Ciarán Óg Arnold (b. 1977) is an MFA photography graduate from University of Ulster. Arnold is the first Irish photographer to have won the prestigious international MACK First Book Award in 2015 for his series I went to the worst of bars hoping to get killed, but all I could do was get drunk again. His work was exhibited in Midlands – Photographs from the Interior group exhibition at Photo Museum Ireland (formerly Gallery of Photography Ireland) surveying the interior landscape of Ireland in 2008.
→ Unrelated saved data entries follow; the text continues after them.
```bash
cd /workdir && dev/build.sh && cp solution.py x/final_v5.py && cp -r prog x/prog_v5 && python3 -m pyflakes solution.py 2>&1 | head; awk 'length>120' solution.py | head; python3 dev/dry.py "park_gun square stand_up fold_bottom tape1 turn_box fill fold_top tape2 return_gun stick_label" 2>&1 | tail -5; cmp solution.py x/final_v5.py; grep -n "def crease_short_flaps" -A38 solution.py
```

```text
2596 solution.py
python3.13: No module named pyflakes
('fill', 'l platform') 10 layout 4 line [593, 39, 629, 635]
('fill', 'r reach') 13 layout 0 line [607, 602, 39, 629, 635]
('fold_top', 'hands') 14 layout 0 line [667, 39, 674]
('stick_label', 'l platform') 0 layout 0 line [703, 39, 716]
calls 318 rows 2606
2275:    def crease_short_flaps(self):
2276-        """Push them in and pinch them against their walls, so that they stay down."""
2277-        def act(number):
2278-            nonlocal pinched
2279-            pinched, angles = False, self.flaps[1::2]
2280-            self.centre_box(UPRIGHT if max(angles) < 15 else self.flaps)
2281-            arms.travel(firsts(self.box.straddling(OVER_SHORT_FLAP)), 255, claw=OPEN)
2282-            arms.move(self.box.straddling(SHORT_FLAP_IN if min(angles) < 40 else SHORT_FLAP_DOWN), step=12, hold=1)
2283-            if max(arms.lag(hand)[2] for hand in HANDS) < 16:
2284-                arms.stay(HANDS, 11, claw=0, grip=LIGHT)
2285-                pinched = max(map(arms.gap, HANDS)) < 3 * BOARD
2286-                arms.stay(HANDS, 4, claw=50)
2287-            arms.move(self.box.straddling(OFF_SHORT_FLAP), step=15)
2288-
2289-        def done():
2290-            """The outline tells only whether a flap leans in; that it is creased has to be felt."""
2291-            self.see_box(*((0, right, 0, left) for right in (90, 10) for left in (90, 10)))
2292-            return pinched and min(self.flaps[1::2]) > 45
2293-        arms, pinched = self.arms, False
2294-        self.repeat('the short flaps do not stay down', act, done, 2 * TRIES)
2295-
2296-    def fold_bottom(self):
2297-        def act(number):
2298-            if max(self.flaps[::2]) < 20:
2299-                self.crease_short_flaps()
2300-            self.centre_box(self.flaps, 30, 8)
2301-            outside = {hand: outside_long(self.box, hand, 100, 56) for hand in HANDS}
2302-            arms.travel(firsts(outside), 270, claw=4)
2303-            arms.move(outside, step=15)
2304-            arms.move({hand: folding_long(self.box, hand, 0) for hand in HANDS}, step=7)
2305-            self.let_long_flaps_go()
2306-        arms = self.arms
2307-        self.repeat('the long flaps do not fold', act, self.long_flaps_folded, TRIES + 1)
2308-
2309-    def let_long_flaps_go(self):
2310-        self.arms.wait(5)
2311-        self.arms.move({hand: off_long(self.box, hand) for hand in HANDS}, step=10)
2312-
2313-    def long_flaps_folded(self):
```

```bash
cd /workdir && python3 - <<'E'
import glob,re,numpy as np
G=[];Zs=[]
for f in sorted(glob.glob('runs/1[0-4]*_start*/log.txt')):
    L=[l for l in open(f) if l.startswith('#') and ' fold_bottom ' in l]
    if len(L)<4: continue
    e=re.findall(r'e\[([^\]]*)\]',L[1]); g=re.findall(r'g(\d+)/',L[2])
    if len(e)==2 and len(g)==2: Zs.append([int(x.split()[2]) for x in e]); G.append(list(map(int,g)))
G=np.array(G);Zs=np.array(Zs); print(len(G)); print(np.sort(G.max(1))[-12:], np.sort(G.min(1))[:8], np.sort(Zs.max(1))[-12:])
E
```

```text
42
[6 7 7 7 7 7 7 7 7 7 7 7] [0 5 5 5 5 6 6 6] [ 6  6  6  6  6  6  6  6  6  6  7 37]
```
He was shortlisted for the Photo Museum Ireland / Source Magazine Solas International Photography Prize and international touring exhibition. His artist book received extensive international acclaim and was widely featured to critical acclaim in the press worldwide in 2015. Arnold has recently exhibited at Seen 15 Gallery during Photo London, and Les Rencontres d’Arles, France. In 2023 he was awarded the inaugural Artist Development Residency Award to develop his new body of work Man Among the Ruins, featured in the No Place Like Home exhibition in 2023.
His work has been purchased for the National Photography Collection at Photo Museum Ireland.
I went to the worst of bars hoping to get killed. but all I could do was to get drunk again is a diary of sorts, following men down piss alleyways and into empty bars. The photographer accompanies the seekers of oblivion, their lopsided faces caught between ecstasy and apathy, their mouths chasing after the numbness of inebriation.
This is Ballinasloe, a sandstone town on the River Suck in the easternmost corner of Galway in Ireland, seen through the eyes of a native, Ciarán Óg Arnold. Within the rabble, Arnold trails after the cast-offs, invisible men who spend their time in murky corners, choosing to do nothing but drift and drink. Ballinasloe is a mouth; in Irish, mouth of the ford, mouth of the crowds. “We claim to hate it here” , writes Arnold, “but the truth is that we choose to stay, hiding from reality, drowning in drink and wanting to be left alone as we await whatever fate is in store.”
Details: Archival pigment inkjet print on Hahnemühle Photo Baryta, 50x70cm (paper size), uneditioned print, produced 2021, acquired for the National Photography Collection 2022.